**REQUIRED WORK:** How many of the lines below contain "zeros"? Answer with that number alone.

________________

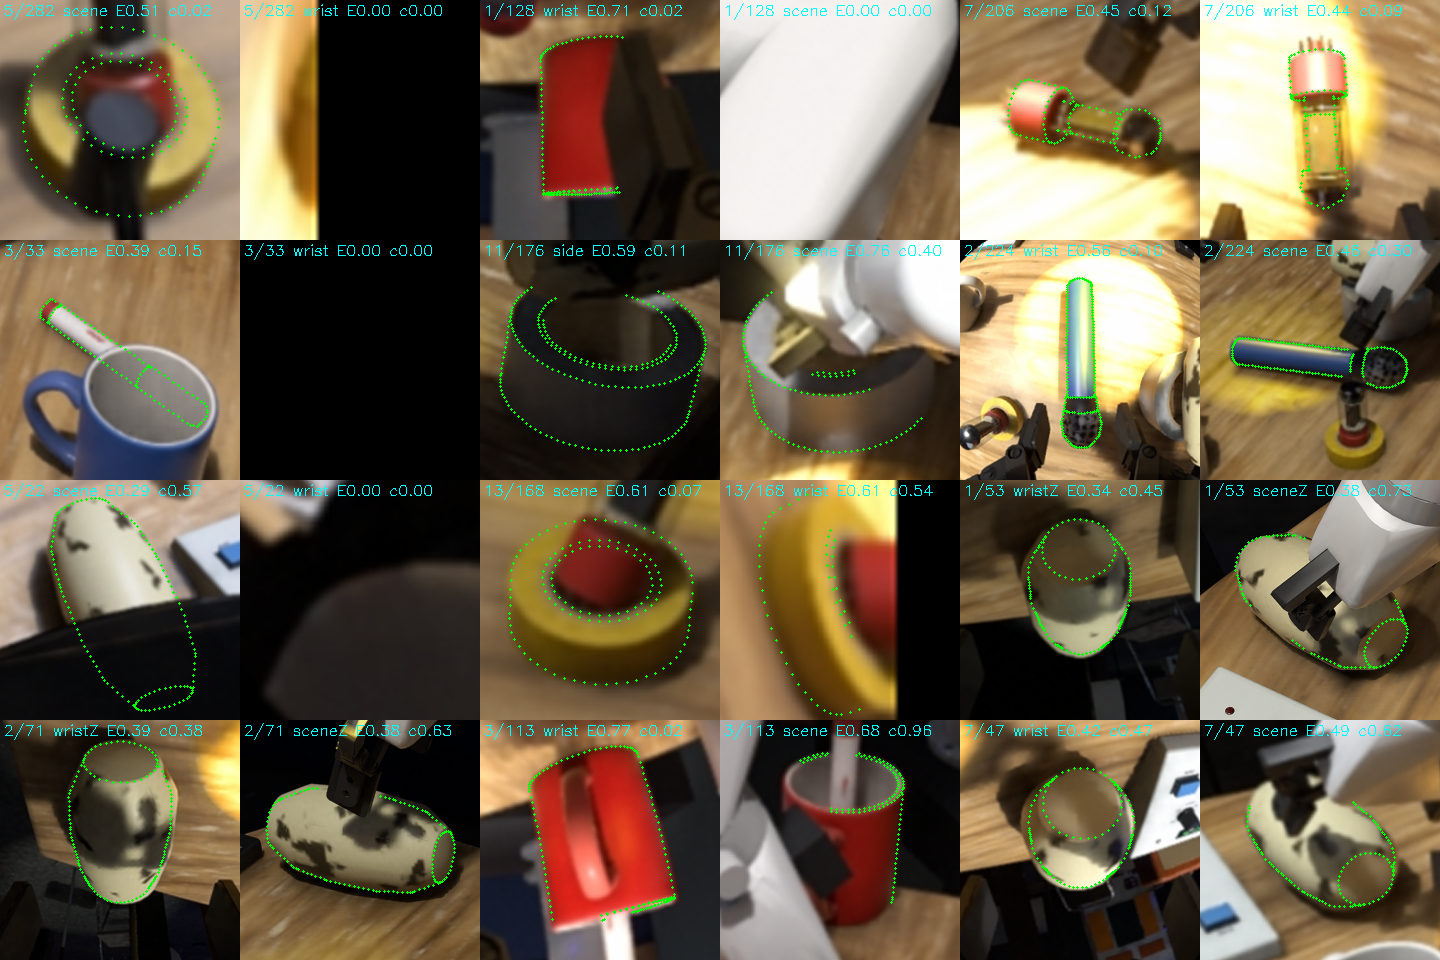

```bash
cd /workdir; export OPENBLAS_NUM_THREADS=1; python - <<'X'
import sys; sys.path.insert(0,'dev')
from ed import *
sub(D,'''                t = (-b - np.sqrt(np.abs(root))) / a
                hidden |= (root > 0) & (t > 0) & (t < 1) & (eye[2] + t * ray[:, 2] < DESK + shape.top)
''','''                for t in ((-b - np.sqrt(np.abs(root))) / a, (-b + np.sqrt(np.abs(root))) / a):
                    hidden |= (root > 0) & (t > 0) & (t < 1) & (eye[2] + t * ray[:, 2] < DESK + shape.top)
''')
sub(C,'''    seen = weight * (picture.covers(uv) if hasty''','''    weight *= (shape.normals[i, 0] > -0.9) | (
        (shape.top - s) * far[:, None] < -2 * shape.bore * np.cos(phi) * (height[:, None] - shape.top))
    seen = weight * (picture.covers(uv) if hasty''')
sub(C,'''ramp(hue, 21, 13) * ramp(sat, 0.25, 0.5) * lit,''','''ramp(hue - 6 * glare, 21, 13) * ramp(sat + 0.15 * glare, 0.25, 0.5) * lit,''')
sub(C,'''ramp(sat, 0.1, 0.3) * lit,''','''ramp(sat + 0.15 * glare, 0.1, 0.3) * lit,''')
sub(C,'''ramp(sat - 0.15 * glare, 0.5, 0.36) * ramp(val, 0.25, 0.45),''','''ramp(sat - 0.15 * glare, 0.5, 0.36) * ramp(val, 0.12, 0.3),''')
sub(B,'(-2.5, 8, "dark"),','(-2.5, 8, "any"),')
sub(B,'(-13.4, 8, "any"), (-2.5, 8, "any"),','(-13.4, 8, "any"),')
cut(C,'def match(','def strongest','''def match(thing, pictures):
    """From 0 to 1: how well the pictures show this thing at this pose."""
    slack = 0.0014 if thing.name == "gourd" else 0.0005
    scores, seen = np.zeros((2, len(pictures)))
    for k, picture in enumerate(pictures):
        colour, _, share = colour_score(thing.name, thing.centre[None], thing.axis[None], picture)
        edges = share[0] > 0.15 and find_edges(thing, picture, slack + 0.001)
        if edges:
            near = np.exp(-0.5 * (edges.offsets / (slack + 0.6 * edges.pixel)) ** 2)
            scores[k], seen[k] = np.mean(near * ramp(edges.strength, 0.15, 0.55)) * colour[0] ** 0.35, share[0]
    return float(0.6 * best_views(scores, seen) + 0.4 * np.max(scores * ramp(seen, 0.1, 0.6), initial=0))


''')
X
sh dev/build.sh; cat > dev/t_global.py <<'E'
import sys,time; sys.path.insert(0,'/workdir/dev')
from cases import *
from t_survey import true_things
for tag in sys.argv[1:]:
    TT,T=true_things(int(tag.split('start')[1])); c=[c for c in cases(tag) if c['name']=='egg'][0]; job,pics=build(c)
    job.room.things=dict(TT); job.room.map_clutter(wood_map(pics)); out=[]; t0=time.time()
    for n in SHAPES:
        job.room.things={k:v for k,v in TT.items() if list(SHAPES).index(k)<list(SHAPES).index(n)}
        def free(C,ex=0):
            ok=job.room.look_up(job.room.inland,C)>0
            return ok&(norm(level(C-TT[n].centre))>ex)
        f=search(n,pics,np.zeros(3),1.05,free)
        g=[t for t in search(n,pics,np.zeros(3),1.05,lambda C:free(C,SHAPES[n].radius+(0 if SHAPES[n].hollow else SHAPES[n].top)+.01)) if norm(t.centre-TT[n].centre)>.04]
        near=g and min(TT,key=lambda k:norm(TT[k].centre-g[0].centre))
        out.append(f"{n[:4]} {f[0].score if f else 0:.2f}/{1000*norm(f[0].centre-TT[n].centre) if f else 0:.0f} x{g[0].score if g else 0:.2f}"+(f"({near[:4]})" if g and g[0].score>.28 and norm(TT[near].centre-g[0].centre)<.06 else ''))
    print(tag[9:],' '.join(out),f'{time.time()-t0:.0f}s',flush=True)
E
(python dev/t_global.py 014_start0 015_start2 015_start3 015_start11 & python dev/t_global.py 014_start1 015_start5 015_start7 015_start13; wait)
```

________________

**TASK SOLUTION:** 3